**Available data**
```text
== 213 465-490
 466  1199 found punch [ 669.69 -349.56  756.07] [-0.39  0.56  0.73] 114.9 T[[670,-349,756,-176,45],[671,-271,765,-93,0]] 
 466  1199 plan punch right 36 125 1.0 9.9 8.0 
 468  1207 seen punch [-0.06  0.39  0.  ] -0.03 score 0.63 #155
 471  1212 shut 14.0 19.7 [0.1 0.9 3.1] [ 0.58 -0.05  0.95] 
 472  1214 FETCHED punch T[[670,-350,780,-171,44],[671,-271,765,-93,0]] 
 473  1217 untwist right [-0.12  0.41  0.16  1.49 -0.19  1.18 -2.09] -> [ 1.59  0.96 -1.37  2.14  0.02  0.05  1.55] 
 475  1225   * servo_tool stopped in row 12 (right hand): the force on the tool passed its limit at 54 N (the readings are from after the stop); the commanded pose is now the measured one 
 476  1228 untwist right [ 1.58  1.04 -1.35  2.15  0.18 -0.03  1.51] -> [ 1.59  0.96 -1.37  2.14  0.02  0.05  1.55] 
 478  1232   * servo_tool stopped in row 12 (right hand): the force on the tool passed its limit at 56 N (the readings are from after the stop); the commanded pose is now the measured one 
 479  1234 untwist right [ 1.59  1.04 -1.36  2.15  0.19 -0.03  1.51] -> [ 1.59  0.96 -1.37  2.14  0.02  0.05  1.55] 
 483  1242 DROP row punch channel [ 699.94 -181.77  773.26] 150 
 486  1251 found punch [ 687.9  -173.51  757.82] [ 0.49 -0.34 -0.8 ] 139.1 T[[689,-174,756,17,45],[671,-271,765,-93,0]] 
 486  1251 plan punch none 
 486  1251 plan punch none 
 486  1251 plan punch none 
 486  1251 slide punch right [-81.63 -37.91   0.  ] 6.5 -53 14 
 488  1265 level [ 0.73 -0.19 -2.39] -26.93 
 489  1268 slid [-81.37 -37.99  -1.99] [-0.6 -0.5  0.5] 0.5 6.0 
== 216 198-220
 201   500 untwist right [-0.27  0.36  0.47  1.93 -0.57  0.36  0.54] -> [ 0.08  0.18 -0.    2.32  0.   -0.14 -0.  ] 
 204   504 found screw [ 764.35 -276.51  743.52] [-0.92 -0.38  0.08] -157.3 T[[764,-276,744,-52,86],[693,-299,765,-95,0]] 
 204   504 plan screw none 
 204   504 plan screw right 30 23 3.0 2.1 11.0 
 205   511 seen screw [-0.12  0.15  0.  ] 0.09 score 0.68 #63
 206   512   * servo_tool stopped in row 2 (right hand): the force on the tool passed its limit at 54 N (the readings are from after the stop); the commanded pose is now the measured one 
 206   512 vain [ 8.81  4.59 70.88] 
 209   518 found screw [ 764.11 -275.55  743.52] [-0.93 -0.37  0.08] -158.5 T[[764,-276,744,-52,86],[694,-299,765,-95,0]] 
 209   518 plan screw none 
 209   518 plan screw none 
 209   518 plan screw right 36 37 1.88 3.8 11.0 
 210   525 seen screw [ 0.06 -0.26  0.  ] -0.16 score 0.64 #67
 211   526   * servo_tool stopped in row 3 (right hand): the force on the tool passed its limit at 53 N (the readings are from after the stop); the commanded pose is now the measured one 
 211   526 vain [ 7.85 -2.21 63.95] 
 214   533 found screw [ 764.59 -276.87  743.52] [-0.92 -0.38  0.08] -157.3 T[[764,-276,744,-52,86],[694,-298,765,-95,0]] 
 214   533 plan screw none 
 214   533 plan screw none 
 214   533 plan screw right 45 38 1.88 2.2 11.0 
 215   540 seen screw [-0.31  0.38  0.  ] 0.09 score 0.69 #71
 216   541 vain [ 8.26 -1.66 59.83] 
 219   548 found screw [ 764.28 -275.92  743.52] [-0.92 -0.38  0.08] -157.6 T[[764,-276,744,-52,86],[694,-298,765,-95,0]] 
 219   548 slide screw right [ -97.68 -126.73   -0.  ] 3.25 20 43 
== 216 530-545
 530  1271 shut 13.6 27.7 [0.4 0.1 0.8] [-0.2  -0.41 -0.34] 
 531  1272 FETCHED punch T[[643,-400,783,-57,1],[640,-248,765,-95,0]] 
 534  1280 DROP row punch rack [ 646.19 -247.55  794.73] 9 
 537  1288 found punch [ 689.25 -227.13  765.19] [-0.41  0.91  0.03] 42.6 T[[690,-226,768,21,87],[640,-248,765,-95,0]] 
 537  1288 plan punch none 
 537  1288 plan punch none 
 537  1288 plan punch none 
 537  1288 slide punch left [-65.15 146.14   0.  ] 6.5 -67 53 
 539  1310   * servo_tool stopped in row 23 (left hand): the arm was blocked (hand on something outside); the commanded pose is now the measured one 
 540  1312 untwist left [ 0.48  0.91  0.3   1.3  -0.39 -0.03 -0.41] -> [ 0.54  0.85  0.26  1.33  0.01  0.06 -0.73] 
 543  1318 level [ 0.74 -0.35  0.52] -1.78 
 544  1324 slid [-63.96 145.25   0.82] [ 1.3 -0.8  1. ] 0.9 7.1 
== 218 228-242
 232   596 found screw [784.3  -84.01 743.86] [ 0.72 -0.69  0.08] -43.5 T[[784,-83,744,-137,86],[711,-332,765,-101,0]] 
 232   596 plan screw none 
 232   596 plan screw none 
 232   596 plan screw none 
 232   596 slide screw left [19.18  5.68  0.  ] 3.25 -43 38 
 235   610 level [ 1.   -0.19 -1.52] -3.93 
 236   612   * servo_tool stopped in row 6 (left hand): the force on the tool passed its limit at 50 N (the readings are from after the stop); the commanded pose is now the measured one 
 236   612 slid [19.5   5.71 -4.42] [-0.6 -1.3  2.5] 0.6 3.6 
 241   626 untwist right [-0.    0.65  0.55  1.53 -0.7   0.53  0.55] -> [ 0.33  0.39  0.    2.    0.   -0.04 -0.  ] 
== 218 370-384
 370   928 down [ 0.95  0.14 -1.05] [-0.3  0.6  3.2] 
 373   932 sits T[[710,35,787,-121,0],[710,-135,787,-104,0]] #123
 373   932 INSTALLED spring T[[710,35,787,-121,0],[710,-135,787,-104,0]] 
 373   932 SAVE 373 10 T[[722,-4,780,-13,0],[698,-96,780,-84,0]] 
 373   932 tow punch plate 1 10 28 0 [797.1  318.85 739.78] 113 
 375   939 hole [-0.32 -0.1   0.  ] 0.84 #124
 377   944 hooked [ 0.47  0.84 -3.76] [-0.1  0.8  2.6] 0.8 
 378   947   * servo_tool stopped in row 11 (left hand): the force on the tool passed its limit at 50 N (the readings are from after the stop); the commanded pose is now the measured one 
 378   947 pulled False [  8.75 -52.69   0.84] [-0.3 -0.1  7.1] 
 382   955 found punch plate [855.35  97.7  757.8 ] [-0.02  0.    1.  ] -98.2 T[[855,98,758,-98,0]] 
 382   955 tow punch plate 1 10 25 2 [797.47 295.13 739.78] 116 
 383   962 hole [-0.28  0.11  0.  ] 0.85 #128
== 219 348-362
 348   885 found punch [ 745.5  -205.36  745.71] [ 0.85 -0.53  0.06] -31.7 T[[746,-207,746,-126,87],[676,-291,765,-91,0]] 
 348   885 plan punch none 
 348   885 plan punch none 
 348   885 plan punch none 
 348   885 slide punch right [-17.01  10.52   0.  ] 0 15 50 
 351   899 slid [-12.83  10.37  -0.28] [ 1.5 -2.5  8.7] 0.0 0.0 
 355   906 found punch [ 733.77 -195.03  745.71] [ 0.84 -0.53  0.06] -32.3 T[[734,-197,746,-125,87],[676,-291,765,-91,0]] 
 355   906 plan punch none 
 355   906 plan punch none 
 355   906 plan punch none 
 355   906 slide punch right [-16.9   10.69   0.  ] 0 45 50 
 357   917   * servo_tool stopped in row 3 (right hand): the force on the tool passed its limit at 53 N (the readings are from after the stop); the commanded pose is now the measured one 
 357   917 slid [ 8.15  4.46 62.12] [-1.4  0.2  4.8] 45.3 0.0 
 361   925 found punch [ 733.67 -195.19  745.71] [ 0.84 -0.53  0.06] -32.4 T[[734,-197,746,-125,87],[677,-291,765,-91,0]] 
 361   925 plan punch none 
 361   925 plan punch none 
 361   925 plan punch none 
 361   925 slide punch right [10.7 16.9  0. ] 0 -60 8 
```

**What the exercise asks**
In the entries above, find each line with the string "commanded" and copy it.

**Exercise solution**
 475  1225   * servo_tool stopped in row 12 (right hand): the force on the tool passed its limit at 54 N (the readings are from after the stop); the commanded pose is now the measured one 
 478  1232   * servo_tool stopped in row 12 (right hand): the force on the tool passed its limit at 56 N (the readings are from after the stop); the commanded pose is now the measured one 
 206   512   * servo_tool stopped in row 2 (right hand): the force on the tool passed its limit at 54 N (the readings are from after the stop); the commanded pose is now the measured one 
 211   526   * servo_tool stopped in row 3 (right hand): the force on the tool passed its limit at 53 N (the readings are from after the stop); the commanded pose is now the measured one 
 539  1310   * servo_tool stopped in row 23 (left hand): the arm was blocked (hand on something outside); the commanded pose is now the measured one 
 236   612   * servo_tool stopped in row 6 (left hand): the force on the tool passed its limit at 50 N (the readings are from after the stop); the commanded pose is now the measured one 
 378   947   * servo_tool stopped in row 11 (left hand): the force on the tool passed its limit at 50 N (the readings are from after the stop); the commanded pose is now the measured one 
 357   917   * servo_tool stopped in row 3 (right hand): the force on the tool passed its limit at 53 N (the readings are from after the stop); the commanded pose is now the measured one 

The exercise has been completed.